The BBFC was established in 1912 as the British Board of Film Censors, under the aegis of the Incorporated Association of Kinematograph Manufacturers, by film trade associations who preferred to manage their own censorship than to have national or local government do it for them. The immediate impetus for the board's formation stemmed from the furore surrounding the release in the UK in October 1912 of the film From the Manger to the Cross, about the life of Jesus. The film, shown at the Queen's Hall, London, gained considerable publicity from a great outcry in the Daily Mail, which demanded: "Is nothing sacred to the film maker?", and waxed indignant about the profits for its American film producers. Although the clergy were invited to see it and found little to be affronted by, the controversy resulted in the voluntary creation of the BBFC, which began operating on 1 January 1913.
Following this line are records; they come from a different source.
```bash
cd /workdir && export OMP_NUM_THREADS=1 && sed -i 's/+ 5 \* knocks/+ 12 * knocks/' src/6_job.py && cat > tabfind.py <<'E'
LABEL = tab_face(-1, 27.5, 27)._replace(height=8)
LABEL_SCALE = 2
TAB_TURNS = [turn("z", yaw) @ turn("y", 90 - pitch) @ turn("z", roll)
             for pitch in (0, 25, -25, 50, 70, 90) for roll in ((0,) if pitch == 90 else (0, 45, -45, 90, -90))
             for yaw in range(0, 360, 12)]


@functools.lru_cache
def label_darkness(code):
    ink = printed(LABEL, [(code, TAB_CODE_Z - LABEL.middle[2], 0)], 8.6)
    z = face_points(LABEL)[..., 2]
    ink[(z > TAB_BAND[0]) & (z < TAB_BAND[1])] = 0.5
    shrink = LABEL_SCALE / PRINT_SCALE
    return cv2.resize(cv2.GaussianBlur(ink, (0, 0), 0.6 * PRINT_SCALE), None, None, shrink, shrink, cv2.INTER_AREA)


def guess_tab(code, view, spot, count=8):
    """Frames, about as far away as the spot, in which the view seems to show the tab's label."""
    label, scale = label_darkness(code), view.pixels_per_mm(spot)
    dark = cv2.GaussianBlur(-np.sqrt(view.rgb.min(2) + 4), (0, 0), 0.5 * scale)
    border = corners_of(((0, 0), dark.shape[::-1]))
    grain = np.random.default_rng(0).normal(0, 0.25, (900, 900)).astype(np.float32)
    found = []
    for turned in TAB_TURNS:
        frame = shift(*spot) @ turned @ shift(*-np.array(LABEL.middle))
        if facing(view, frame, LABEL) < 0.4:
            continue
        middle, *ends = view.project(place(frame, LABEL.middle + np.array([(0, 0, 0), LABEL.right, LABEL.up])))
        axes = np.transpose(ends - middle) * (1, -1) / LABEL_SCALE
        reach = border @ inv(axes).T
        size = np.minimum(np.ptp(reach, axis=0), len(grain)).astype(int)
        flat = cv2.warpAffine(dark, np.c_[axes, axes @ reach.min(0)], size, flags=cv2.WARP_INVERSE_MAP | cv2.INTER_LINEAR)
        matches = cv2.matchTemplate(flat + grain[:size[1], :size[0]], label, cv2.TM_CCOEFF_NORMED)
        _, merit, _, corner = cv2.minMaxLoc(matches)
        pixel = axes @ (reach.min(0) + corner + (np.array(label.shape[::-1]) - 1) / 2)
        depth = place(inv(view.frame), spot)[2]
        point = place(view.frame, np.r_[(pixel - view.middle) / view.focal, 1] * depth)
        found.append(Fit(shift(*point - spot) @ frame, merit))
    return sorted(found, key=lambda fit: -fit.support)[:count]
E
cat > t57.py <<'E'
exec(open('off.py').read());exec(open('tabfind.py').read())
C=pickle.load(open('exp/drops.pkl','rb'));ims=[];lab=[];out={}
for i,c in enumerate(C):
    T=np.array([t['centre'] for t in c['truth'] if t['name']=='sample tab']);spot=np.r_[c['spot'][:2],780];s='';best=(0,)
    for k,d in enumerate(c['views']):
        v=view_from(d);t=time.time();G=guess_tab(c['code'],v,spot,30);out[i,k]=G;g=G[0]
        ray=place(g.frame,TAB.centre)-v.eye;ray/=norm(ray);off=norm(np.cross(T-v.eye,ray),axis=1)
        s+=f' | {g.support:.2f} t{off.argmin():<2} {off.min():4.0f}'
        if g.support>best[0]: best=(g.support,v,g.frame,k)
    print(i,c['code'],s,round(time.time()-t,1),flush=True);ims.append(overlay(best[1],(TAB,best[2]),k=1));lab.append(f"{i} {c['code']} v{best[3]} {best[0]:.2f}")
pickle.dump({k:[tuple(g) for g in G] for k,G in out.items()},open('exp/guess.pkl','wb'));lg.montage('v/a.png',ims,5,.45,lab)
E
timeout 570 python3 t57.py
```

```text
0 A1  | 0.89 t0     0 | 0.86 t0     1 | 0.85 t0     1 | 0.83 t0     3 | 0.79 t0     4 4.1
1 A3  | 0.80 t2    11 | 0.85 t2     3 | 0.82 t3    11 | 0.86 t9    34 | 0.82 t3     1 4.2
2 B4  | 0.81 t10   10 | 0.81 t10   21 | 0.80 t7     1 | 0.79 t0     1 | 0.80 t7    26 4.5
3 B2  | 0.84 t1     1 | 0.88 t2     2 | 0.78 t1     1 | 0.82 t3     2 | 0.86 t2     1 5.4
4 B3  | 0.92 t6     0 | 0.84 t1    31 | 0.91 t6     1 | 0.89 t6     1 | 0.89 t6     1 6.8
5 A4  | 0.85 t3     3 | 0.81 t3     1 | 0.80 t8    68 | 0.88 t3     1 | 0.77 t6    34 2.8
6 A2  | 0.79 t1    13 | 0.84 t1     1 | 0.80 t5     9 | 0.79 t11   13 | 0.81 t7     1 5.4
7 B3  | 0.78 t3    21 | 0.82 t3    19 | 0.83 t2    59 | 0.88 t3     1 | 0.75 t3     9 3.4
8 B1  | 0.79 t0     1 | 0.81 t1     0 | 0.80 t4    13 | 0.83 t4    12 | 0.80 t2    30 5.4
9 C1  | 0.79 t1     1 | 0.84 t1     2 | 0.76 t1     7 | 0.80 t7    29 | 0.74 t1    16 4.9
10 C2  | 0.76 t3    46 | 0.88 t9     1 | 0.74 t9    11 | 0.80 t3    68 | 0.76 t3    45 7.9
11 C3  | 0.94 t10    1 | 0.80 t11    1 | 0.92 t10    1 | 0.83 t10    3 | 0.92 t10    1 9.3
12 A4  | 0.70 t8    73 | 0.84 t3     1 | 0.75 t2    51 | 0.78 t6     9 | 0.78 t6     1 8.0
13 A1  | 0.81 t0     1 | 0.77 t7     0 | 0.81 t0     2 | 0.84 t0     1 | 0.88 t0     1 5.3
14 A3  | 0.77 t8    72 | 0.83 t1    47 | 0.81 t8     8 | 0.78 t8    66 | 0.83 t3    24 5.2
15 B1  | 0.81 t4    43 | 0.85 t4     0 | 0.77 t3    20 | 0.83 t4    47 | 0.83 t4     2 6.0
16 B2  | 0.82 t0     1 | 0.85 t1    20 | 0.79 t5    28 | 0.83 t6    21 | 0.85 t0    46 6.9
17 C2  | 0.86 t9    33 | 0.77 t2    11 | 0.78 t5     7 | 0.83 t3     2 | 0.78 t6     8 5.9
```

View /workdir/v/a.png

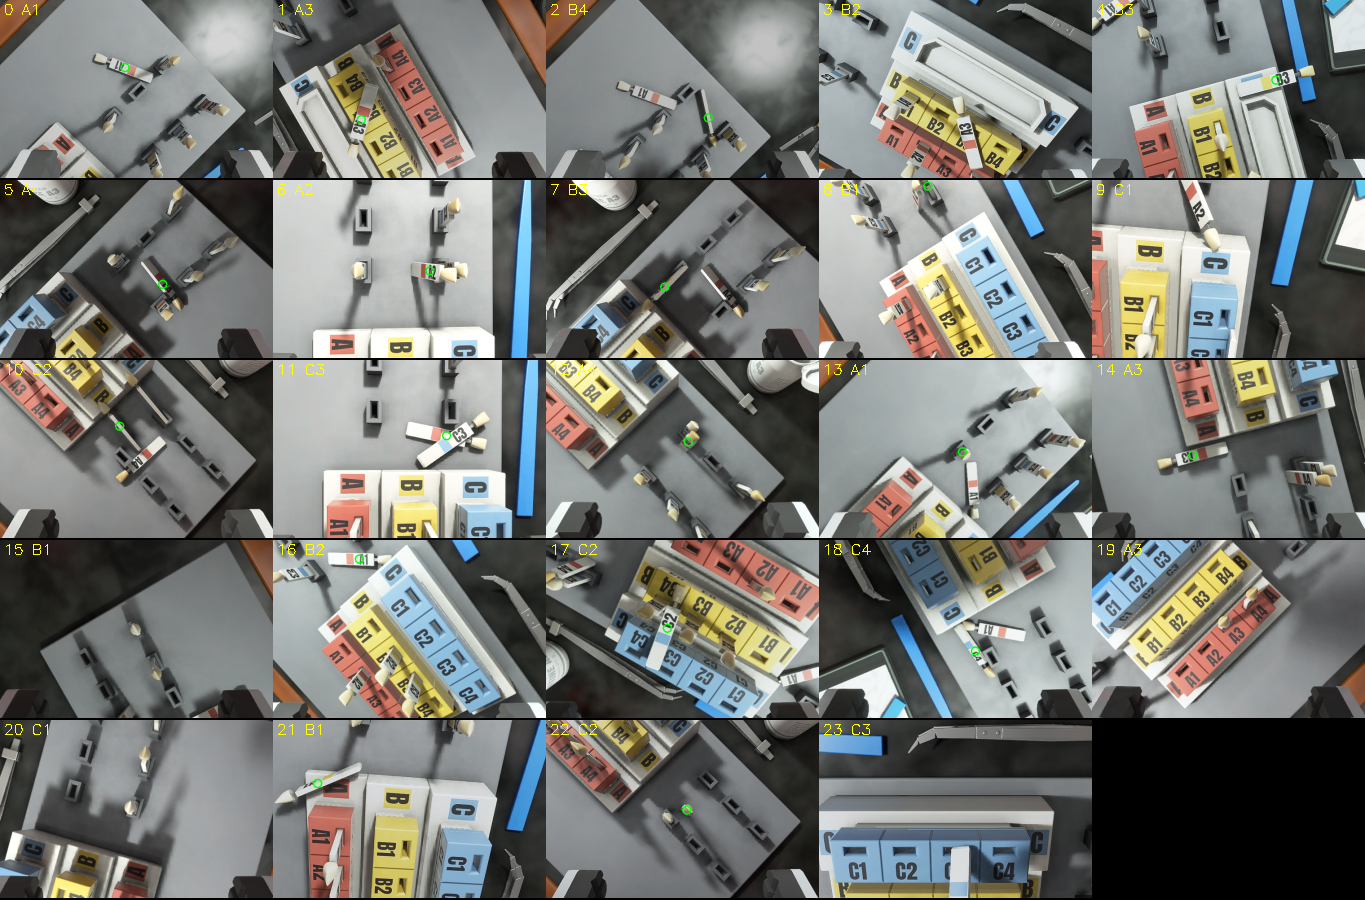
The Cinematograph Act 1909 required cinemas to have licences from local authorities. The Act was introduced for reasons of public safety after nitrate film fires in unsuitable venues (fairgrounds and shops that had been hastily converted into cinemas) but the following year a court ruling determined that the criteria for granting or refusing a licence did not have to be restricted to issues of health and safety. Given that the law now allowed councils to grant or refuse licences to cinemas according to the content of the films they showed, the 1909 Act, therefore, enabled the introduction of censorship.

The film industry, fearing the economic consequences of a largely unregulated censorship infrastructure, therefore formed the BBFC to take the process 'in house' and establish its own system of self-regulation. By paying a fee of £2 for every reel of film viewed, and by appointing a panel of viewers under a censor, none of whom had any film trade interests, the growing cinema industry neatly created a censorship body which was both self-supporting and strictly impartial, and therefore was not swayed by any sectional interests inside the film trade or outside it. The board's offices were originally at 133–135 Oxford Street, London; the building is located at the junction of Wardour Street, a centre of the British film industry for many years.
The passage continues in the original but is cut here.